Récemment, Kameron Hurley a partagé cet article de E.M. Kokie sur l’apparente pénurie de langage dont disposent les prosateurs pour décrire ce que ressent l’excitation dans un corps féminin cis. Said Kokie:

Lorsque je me suis retrouvé coincé et que je cherchais les mots, j’ai commencé à tirer des livres de mes étagères et à rechercher les scènes romantiques dont je me souvenais de lectures antérieures (un peu comme lorsque j’étais un lecteur adolescent). J’ai été choquée de constater l’absence totale de langage pour l’anatomie féminine dans tous les livres que j’ai consultés, sauf un, et aucun pendant une scène intime. Malgré des scènes intimes efficaces et bien menées, aucun de ces livres n’utilise de mots spécifiques pour désigner l’anatomie féminine en dessous de la taille. Presque aucun d’entre eux ne fait référence aux réactions évidentes de ces personnages féminins à la scène, et aucun pendant que le personnage se trouve dans le moment présent. Pas une seule mention de mots comme lisse et humide. Aucune mention de l’odeur ou du goût.

C’est vrai, Kokie écrit pour un public de jeunes. Du moins, elle écrit pour le marché des YA, ce qui signifie qu’elle écrit pour les bibliothécaires des écoles publiques qui ont un travail difficile déjà sans le harcèlement des parents connards qui ne peuvent pas supporter que leurs enfants lisent des mots comme « bite » ou « chatte » mais qui n’ont apparemment aucun scrupule à leur donner des appareils informatiques portables à partir desquels ils peuvent regarder/lire/créer tout le porno qu’ils veulent en ligne gratuitement.

Ahem.

YA ou pas, c’est un problème pour beaucoup d’écrivains. Ce n’est pas non plus un problème particulièrement nouveau.

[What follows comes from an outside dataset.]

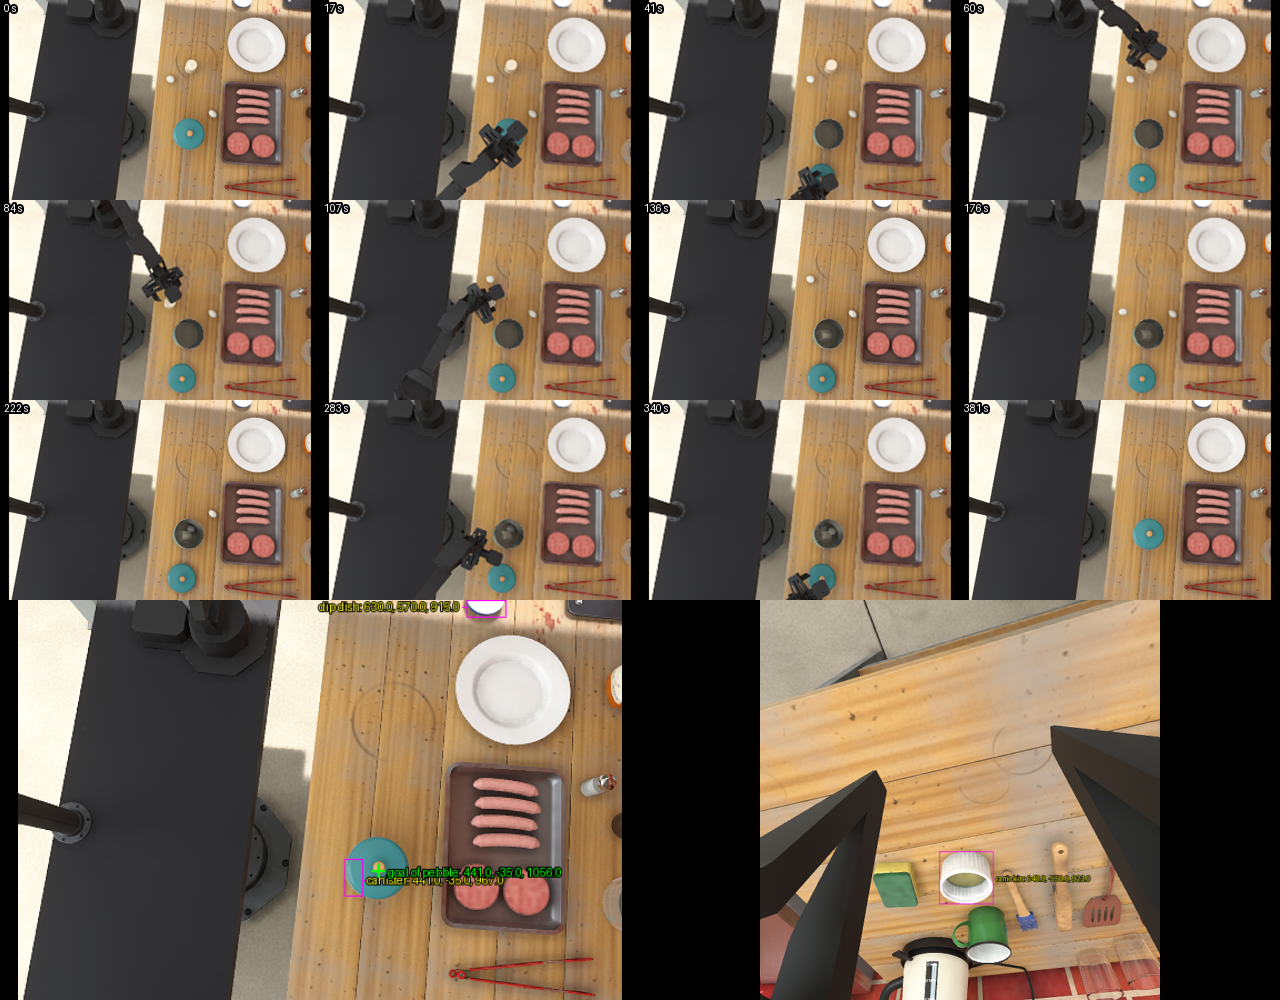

La féministe et théoricienne post-structurelle Hélène Cixous en parle dans son essai de 1975  » Le rire de la Méduse « , où elle appelle les femmes écrivains à s’engager dans l’écriture féminine : « La femme doit écrire son moi : elle doit écrire sur les femmes et ramener les femmes à l’écriture, dont elles ont été chassées aussi violemment que de leur corps. » L’appel de Cixous à l’action d’écriture reposait sur la thèse selon laquelle la culture dominante a éduqué les femmes à haïr leur corps, et que les écrivaines ont donc du mal à s’incarner dans la fiction parce qu’elles n’ont littéralement pas le langage nécessaire pour communiquer leurs expériences personnelles vécues. Du point de vue du genre, Ursula K. LeGuin s’est emparée d’une notion similaire dans son discours de remise des diplômes à Bryn Mawr en 1986, où elle a appelé à une « langue maternelle » qui dise la vérité de l’expérience féminine.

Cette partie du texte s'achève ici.